We stress about how to create the illusion of something we know we don’t actually possess. Entertaining others becomes an emotionally taxing façade that requires constant management so that no cracks can be seen.
Hospitality allows me to relax. I can enjoy being in the presence of another person created in the image of God. I give them attention, and I listen without the need to keep all the plates around me spinning. I simply savor the moment God has given me to enter the life of another and to bring them hope and help. The evening’s highlight is not a well-presented table, but the precious lives seated around that table. Hospitality savors.
Entertainment Babbles. Hospitality Listens.
The third distinction between entertainment and hospitality is one of communion. It answers the question: “How is intimacy being fostered?” Those who seek to entertain feel the pressure to fill the silence by incessantly babbling about themselves, their conquests, their children’s performance, or their remarkable experiences. Conversations rarely move below surface subjects but keep everything shallow and safe. After all, how entertaining are problems?
Those pursuing genuine hospitality are other-centered, demonstrating a willingness to put the other person in the spotlight. Biblical hospitality listens to stories without the need to one-up. It asks meaningful questions and allows the other the grace of being heard.
Hospitality tunes spiritual ears toward the joys, pain, or fears of those sharing a meal, and models an environment where relational intimacy moves easily from the superficial to spiritual. Hospitality listens.
Entertainment Excludes. Hospitality Honors.
The final distinction between entertainment and hospitality is one of inclusion. It answers the question: “Who, right now, is in need of Jesus’ love?” If I’m seeking to entertain, some people are simply not worth the effort. They are too “other” to pursue.
Entertainment takes the easiest road and animates me to look for those who require the least from me to love. I entertain people who are like me, those satiating my internal need to feel important, valued and validated.
Genuine, Jesus-like hospitality looks for those in need of love and honors them as esteemed guests (Luke 14:12-14). Because I’m freed from the assiduous bondage of seeking my own fulfillment, I’m able to bridge cultural lines of demarcation and pursue anyone, anywhere, who is in need of the love of God through Christ Jesus.
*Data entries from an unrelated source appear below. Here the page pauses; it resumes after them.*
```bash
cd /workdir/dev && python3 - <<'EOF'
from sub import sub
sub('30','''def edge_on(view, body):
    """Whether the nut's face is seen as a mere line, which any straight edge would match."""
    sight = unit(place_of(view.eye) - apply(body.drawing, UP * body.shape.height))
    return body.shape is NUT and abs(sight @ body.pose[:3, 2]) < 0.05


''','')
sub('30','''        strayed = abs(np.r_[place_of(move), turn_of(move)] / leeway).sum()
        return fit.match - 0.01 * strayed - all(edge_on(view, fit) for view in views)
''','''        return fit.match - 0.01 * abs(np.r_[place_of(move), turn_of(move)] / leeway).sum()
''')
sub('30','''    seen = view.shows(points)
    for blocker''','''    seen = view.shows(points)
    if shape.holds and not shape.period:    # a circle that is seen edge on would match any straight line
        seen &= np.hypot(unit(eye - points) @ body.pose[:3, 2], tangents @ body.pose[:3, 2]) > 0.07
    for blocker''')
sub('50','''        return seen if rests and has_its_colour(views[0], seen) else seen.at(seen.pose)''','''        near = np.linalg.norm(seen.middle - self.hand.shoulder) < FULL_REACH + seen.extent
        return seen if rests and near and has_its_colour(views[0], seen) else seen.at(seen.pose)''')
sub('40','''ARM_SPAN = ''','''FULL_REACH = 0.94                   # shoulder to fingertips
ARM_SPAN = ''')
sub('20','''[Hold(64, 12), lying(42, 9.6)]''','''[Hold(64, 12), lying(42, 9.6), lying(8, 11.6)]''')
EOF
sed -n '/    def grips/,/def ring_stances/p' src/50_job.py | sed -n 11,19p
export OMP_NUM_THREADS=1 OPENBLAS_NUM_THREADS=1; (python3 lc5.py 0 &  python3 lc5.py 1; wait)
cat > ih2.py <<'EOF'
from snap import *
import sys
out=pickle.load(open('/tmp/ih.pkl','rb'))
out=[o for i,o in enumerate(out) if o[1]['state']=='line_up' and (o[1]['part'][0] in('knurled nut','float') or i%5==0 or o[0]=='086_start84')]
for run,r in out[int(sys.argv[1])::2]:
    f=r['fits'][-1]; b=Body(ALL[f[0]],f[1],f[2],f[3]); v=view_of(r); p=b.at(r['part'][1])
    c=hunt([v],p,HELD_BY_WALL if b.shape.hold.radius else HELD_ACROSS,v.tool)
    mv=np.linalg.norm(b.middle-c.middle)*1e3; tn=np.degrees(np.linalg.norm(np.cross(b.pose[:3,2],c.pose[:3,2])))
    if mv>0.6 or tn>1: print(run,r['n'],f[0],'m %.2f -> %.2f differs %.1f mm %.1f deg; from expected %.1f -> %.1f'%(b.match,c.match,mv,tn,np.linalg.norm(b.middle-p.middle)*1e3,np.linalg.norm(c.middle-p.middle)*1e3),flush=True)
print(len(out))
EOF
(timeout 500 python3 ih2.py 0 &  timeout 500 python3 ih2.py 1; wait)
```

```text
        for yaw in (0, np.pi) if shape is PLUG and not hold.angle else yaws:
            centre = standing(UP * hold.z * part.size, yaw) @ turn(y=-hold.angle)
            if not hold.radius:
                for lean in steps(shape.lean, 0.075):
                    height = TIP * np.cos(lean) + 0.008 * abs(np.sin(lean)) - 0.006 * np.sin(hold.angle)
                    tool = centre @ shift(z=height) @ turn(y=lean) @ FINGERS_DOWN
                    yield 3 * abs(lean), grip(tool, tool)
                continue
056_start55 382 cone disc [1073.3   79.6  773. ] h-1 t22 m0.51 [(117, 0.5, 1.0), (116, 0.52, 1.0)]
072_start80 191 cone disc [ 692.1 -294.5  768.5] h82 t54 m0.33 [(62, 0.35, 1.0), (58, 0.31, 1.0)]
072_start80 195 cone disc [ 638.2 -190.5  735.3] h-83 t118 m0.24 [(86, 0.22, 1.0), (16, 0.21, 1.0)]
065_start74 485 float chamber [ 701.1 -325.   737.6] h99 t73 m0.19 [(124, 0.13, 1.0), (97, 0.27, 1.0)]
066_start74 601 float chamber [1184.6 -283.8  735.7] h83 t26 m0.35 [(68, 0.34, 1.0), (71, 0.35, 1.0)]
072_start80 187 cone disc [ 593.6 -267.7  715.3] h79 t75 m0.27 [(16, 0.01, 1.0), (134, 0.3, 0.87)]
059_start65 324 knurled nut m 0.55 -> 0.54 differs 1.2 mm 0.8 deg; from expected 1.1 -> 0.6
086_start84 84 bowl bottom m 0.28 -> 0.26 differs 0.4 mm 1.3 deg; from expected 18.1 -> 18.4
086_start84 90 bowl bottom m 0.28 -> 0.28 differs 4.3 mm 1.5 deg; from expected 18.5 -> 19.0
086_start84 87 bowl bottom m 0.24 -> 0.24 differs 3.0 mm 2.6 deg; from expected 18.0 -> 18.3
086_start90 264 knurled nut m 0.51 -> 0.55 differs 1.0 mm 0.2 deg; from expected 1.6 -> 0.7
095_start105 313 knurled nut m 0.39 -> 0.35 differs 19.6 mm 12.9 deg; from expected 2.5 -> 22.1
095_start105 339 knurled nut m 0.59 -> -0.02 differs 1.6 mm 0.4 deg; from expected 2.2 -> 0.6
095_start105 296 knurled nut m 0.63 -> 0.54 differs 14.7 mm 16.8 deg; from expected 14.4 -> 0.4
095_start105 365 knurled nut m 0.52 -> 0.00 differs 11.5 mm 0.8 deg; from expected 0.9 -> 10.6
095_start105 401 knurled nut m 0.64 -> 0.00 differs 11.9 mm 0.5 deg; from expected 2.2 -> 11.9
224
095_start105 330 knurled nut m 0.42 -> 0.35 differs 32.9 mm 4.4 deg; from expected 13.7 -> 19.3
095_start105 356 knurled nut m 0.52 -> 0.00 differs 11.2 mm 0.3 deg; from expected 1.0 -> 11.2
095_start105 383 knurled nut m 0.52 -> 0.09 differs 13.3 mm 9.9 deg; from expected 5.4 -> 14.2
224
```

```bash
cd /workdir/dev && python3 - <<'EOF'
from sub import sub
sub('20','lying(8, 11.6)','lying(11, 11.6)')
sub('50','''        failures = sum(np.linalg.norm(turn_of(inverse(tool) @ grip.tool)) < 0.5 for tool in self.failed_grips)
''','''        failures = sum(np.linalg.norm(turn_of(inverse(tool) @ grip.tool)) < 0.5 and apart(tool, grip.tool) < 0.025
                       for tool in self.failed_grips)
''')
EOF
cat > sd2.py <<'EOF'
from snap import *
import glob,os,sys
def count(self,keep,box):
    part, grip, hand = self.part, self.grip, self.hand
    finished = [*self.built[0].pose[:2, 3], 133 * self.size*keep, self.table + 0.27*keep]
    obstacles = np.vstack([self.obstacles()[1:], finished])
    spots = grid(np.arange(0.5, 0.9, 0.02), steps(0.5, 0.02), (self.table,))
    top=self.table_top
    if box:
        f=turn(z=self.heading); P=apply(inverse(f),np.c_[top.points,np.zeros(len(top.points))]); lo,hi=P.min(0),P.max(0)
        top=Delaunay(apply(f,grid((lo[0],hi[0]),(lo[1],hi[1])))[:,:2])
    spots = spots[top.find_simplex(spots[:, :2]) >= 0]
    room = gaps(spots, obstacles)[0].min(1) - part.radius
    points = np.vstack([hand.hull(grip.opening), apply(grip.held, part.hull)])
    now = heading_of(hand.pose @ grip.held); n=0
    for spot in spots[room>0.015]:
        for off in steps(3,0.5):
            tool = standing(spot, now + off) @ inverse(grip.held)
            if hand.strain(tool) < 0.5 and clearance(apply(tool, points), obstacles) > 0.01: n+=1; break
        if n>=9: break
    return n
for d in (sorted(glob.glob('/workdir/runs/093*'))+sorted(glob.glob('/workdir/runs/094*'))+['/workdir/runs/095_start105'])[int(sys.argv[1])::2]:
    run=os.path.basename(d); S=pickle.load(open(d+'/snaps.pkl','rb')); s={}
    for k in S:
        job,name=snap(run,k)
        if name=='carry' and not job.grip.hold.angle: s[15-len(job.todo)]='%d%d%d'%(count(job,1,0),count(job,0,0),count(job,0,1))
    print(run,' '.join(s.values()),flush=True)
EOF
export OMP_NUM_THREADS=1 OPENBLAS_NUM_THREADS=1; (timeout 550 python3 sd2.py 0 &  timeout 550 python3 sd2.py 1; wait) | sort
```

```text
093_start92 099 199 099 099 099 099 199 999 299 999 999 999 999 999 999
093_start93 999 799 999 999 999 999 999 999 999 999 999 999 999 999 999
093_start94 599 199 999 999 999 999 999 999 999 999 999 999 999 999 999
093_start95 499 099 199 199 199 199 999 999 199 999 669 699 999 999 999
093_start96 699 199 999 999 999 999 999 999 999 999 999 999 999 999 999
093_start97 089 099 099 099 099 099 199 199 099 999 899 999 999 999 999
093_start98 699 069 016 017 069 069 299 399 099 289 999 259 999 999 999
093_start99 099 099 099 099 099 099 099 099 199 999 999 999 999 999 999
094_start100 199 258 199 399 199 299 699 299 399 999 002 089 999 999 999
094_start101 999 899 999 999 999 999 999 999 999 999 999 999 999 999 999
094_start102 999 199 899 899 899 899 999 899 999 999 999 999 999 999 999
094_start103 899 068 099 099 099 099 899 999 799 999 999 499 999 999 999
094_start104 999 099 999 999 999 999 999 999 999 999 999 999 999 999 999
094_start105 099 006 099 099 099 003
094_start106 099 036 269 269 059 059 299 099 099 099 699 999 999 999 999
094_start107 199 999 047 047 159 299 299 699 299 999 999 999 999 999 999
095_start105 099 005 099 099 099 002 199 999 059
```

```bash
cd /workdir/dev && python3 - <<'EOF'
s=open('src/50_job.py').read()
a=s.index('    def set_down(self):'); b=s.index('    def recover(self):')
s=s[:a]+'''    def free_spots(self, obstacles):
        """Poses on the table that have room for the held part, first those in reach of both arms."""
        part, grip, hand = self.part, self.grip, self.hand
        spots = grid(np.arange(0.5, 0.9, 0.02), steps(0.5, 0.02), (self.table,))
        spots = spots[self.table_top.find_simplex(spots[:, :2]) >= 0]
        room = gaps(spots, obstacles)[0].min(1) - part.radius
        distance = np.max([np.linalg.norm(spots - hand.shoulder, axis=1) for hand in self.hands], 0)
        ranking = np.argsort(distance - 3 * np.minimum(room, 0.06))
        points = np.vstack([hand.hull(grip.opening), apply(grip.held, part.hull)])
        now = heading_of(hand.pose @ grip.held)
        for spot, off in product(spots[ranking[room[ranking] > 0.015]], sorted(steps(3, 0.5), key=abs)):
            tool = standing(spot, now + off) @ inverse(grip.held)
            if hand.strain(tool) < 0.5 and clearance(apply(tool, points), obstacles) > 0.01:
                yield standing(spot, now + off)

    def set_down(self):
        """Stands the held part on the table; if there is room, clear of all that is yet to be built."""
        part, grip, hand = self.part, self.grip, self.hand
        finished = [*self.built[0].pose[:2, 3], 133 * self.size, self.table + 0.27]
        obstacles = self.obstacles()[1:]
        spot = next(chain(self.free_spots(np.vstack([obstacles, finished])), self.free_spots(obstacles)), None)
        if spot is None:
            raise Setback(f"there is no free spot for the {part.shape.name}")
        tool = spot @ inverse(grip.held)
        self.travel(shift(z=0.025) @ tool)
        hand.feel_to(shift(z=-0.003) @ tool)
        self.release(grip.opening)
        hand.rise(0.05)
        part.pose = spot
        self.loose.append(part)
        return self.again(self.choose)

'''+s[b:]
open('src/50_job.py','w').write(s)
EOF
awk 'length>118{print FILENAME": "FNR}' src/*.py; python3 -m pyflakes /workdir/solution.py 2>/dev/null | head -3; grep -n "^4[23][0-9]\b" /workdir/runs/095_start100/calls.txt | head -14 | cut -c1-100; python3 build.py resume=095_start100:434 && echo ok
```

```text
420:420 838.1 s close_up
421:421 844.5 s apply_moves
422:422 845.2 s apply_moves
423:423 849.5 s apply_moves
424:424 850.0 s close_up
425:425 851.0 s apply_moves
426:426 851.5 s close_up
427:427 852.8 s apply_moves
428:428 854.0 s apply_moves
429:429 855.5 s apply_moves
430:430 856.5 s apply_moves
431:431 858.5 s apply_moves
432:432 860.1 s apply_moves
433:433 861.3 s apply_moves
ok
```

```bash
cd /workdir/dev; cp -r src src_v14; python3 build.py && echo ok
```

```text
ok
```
My home becomes a haven for guests who may not feel comfortable at my church—but who are becoming more open to the messenger and the Message of the church. Those far from God can find the fulfillment of their heart’s longing through the simple power of biblical hospitality. Hospitality honors.
What about you? Are you stuck on entertainment or zealous for genuine hospitality? You might think this to be some kind of superfluous add-on to the life of a kingdom-disciple, but a simple glimpse at the life of our Savior demonstrates that this was one of his primary means of ministry. All without a home of his own. Welcoming others. Eating with them. Listening to their story. Ministering to their pain. Holding out the invitation of the kingdom.
May we rediscover and follow his example.